Fewer forest fires in sunny B.C. summer

B.C. has emerged from one of its sunnier summers in recent years with relatively little forest fire damage.

Helicopter drops water on a hot spot as BC Forest crews wait on the ground to move in at the White Lake fire near Penticton in late July.

B.C. has emerged from one of its sunnier summers in recent years with a below-average number of forest fires.

As of Sept. 1, the B.C. government’s wildfire management branch record 1,687 reported wildfires for the season, compared to an average year of nearly 2,000 fires. This year’s fires burned a total of 11,434 hectares, far less than the average damage of more than 130,000 hectares.

Wet weather returned with school to large parts of the province, after a sunny summer that saw several dry-weather records set.
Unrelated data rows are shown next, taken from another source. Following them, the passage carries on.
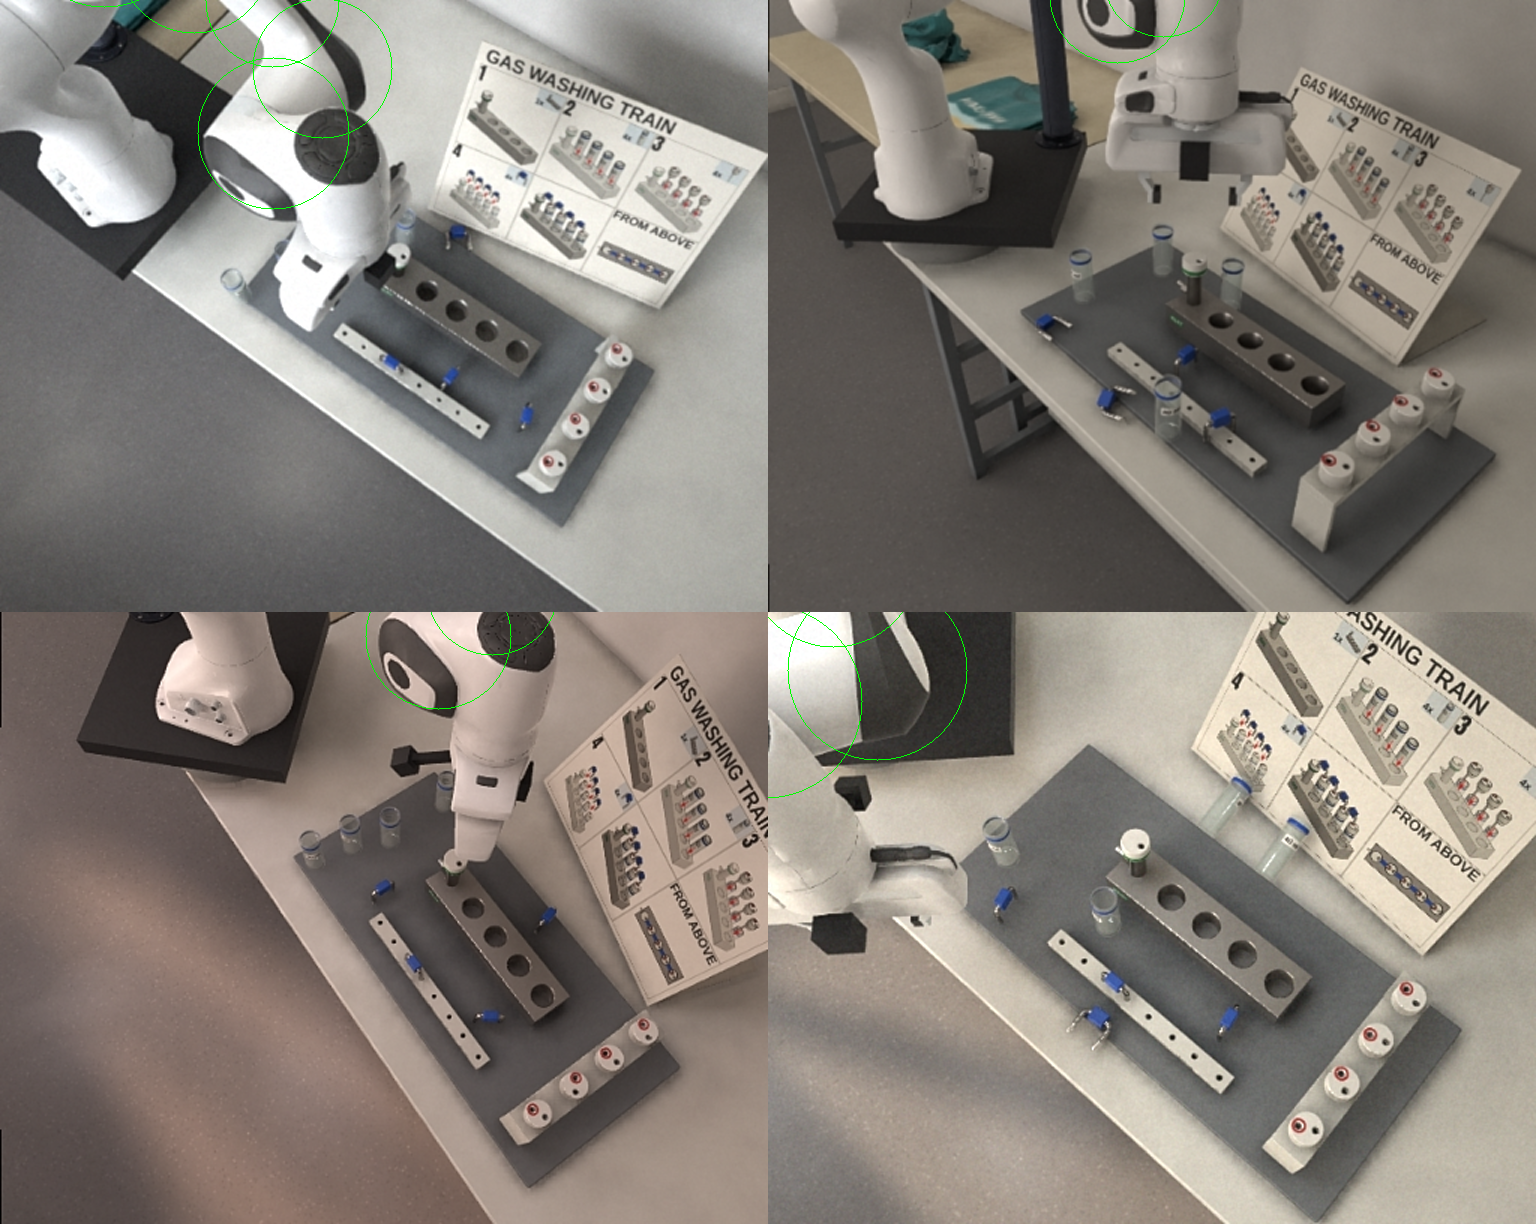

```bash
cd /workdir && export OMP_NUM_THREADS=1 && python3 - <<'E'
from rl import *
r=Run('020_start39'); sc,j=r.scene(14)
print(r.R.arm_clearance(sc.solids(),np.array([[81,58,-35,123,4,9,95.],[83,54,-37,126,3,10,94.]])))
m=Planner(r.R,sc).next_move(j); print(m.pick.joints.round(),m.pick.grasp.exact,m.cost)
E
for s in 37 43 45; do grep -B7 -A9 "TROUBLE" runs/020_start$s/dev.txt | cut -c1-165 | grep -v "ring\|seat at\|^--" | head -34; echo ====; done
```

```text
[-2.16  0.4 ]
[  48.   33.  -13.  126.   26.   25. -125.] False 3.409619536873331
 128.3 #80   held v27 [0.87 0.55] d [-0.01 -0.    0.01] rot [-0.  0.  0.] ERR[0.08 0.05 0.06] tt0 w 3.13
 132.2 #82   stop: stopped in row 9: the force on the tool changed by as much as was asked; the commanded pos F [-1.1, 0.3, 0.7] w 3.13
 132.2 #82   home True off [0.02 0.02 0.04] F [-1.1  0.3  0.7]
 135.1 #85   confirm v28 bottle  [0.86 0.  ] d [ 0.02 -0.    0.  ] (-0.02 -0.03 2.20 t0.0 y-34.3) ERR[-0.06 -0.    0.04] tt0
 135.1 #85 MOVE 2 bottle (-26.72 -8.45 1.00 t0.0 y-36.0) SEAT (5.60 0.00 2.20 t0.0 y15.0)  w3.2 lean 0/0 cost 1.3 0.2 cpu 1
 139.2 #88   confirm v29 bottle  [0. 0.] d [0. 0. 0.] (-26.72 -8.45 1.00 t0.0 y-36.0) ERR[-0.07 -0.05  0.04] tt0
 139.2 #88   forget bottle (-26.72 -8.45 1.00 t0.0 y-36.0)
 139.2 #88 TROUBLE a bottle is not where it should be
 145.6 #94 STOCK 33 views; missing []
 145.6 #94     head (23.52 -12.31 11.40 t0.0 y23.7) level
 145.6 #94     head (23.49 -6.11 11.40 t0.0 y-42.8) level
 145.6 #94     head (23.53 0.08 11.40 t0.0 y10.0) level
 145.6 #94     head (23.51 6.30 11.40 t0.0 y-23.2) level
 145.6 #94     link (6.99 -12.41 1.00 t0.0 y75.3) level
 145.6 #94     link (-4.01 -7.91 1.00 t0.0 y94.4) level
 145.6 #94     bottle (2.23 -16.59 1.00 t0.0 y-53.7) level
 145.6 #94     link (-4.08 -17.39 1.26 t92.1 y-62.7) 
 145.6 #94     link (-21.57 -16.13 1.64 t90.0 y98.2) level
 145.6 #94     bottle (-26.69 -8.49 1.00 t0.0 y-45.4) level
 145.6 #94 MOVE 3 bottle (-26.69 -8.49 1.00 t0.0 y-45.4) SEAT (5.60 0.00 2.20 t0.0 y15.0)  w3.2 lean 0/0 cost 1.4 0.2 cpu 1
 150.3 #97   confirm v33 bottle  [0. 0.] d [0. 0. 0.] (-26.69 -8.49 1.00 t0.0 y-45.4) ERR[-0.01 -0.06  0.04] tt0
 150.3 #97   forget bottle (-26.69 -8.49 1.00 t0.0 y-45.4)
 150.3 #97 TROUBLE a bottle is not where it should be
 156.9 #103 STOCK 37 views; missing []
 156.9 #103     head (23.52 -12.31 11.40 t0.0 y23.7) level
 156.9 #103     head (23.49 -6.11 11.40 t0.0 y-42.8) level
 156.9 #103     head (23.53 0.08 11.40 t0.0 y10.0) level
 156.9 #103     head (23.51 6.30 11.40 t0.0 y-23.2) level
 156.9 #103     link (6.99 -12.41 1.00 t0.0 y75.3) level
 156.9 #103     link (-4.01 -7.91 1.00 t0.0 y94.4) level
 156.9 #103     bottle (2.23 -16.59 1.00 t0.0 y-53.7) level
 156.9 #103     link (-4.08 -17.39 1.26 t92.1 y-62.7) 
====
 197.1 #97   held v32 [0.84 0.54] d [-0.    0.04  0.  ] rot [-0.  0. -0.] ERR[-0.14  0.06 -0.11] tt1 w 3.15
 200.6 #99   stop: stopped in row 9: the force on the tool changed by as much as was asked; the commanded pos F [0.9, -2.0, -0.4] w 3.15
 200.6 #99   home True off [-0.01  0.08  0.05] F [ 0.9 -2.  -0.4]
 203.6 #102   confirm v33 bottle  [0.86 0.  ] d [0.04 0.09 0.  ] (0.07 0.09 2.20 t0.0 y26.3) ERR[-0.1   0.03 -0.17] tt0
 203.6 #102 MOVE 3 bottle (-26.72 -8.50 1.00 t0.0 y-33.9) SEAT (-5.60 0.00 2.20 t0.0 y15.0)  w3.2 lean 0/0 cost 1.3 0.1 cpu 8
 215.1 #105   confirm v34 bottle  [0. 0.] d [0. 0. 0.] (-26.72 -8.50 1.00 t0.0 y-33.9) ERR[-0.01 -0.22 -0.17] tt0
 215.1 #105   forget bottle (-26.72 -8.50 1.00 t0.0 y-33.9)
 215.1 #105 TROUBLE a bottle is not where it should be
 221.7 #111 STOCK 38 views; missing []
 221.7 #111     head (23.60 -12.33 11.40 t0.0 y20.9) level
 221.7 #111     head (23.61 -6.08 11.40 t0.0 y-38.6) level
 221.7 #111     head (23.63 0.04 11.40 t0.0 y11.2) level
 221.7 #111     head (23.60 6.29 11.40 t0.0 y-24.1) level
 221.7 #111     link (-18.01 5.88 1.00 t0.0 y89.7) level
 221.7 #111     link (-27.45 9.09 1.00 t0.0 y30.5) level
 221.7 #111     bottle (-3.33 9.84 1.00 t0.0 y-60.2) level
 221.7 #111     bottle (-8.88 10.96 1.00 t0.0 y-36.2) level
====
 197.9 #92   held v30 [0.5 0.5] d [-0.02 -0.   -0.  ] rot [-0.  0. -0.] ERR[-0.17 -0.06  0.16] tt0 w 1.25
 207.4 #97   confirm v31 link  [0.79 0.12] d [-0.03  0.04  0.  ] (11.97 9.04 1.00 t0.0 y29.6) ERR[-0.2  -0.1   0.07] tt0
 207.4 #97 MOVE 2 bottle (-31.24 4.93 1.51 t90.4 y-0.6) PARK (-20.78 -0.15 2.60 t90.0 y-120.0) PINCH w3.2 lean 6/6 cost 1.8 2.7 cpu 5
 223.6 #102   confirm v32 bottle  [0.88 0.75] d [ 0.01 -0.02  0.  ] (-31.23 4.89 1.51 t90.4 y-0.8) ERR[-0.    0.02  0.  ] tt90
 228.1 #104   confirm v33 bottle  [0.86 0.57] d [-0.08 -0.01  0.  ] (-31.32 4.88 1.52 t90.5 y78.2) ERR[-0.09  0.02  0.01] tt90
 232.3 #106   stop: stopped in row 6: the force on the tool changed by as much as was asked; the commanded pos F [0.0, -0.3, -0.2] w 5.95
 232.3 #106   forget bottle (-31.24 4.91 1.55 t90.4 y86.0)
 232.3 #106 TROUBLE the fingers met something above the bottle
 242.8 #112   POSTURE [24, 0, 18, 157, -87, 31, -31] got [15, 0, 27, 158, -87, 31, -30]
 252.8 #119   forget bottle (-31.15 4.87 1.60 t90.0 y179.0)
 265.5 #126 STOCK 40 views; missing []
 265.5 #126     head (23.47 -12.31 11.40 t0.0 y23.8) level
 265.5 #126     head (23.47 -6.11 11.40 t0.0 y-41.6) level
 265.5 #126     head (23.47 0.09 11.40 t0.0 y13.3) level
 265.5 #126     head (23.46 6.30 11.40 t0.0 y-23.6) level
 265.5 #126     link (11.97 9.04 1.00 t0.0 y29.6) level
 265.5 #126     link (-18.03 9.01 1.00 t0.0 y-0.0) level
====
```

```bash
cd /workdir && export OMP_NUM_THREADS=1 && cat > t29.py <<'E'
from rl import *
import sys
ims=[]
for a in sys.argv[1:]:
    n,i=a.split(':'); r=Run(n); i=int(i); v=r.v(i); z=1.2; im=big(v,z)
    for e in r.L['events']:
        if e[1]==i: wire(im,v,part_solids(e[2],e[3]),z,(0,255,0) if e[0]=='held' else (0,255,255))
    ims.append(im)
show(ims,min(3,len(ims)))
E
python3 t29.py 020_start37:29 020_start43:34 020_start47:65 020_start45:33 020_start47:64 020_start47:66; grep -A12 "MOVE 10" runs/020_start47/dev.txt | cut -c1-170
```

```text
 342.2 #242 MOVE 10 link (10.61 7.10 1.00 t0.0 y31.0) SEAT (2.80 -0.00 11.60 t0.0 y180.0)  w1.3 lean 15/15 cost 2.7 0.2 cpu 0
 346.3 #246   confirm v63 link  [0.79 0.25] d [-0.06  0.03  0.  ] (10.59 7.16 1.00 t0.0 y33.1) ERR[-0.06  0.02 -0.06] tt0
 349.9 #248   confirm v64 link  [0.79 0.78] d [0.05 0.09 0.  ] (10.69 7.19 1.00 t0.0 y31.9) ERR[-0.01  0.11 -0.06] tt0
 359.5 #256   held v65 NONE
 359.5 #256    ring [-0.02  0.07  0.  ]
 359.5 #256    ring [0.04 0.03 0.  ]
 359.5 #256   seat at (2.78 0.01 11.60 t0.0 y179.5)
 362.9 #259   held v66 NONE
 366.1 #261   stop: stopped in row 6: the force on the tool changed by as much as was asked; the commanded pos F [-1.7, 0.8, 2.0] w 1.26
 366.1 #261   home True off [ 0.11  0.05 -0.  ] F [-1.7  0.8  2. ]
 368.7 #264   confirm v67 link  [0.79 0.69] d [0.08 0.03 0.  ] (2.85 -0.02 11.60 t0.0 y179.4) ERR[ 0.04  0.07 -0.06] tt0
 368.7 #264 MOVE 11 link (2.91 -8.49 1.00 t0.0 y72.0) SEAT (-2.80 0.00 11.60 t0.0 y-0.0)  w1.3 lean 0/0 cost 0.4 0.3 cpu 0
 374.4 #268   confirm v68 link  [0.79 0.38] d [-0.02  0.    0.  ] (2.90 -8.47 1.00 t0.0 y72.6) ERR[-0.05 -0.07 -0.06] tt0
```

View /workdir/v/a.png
For the first time since records were kept, Vancouver airport recorded no rain for the entire month of July.

The number of report fires so far this year is slightly higher than the total for last year, but the total area burned in 2012 was nearly 10 times greater. The province spent $133 million on firefighting last year, a total that should be much lower when the bills are added up for 2013.

Open burning remains banned for the Southeast Fire Centre region until as late as Sept. 20. Campfire bans were lifted Aug. 26 for the Kamloops and Coastal Fire Centre regions, and earlier in the month for the Northwest, Cariboo and Prince George regions as dry conditions were relieved.

Despite public information campaigns and open burning restrictions, provincial statistics continue to show about 40 per cent of wildfires are human caused, with most of the rest sparked by lightning.

The relatively quiet fire season allowed B.C. to send crews to help battle wildfires in Washington, Montana and Idaho during August.